Measurements of the velocity field downstream of an artificial heart valve are performed using both PIV and PTV techniques. The use of a high-speed video-camera allows the derivation of information both in time and space with quite a high resolution (the minimum measured displacement is about 0.1 mm and the time interval between data is about 1 ms) as required for investigations in the present inhomogeneous, anisotropic, and unsteady flow field. In particular, while the use of PIV enables one to obtain Eulerian statistics, for example, the magnitude of stress and strain components in given regions of the field, PTV is able to give fluid particle trajectories (i.e. Lagrangian statistics) and related quantities, for example, the time interval a fluid particle spends in a given region of the field. Both these quantities must be used for a correct evaluation of the effective stresses on blood cells since the first one gives information about their magnitude, whereas the second one gives information about the duration they are applied to each blood cell.

The described PIV and PTV measurements allow us to underline the following characteristic features for the investigated flow field:

  • The field is strongly inhomogeneous and unsteady; the assumption of homogeneous flow is not valid, while a steady flow can be assumed only in a time interval during the diastole.

  • Large-scale vortices are detected especially in the sinus of Valsalva and in the wake of the valve leaflets; they are convected in time by the local velocity field without showing any major diffusion phenomenon.

  • High strain rate and total shear stress on the measurement plane are measured, especially at the jet-wake interface downstream of the leaflets and close to the large-scale vortices; the magnitude of the strain and shear rate change more than two orders of magnitude from the systole to the diastole.

  • The smaller mean residence time of fluid particles during the systole in comparison to the diastole partially compensates the effects of the higher stress and strain rate; a model which embodies both stress magnitude and duration (residence time) is required to asses and predict successfully the effective damage on blood cells for given fluid dynamic fields.

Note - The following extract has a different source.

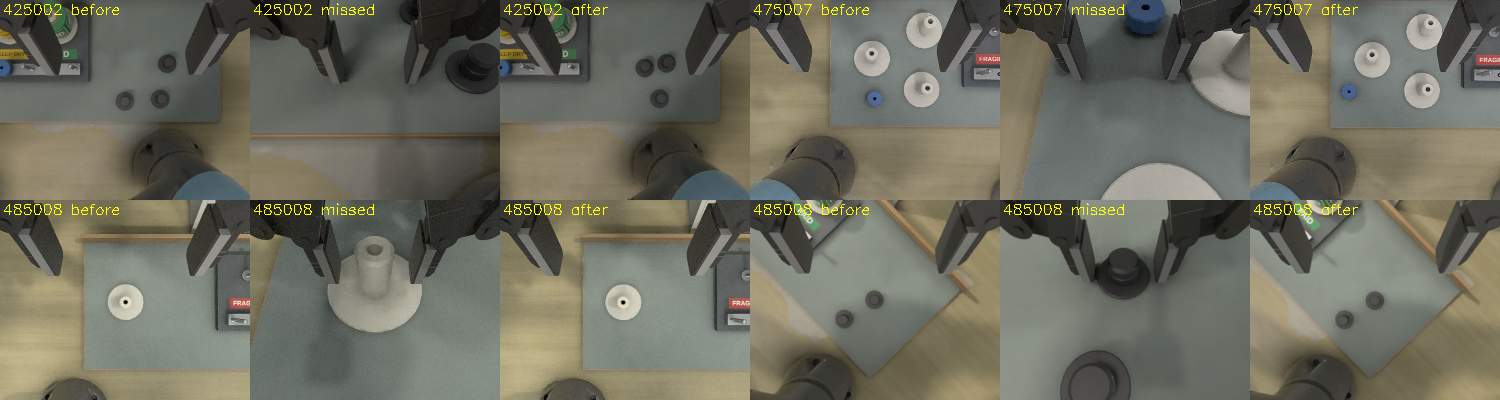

Of course, the complete knowledge of the three-dimensional field is required to describe possible damages on blood cells without errors; however, for a bi-leaflet valve (such as the one used in the present experiments) the plane orthogonal to the valve section is expected to display some of the most relevant aspects of the phenomenon. To evaluate the reliability of this assumption, measurements on different planes including the third velocity component are planned for the near future. Regarding this aspect, and in particular considering the Reynolds stress, it should be expected that in a full three-dimensional field the other components of this stress (in addition to uv′) were of the same order of magnitude of those measured in the present work.

Finally, it should be noticed that any effect of the distensibilty of the aortic root has been neglected since a rigid model was used. Though these effects may be meaningful they imply many difficulties in the experimental investigation by means of optical methods such as PIV or PTV. Nevertheless, recent advances in research on structural materials suggest the possibility of building a model with distensible and transparent walls to perform such an investigation and to compare the results with numerical simulations.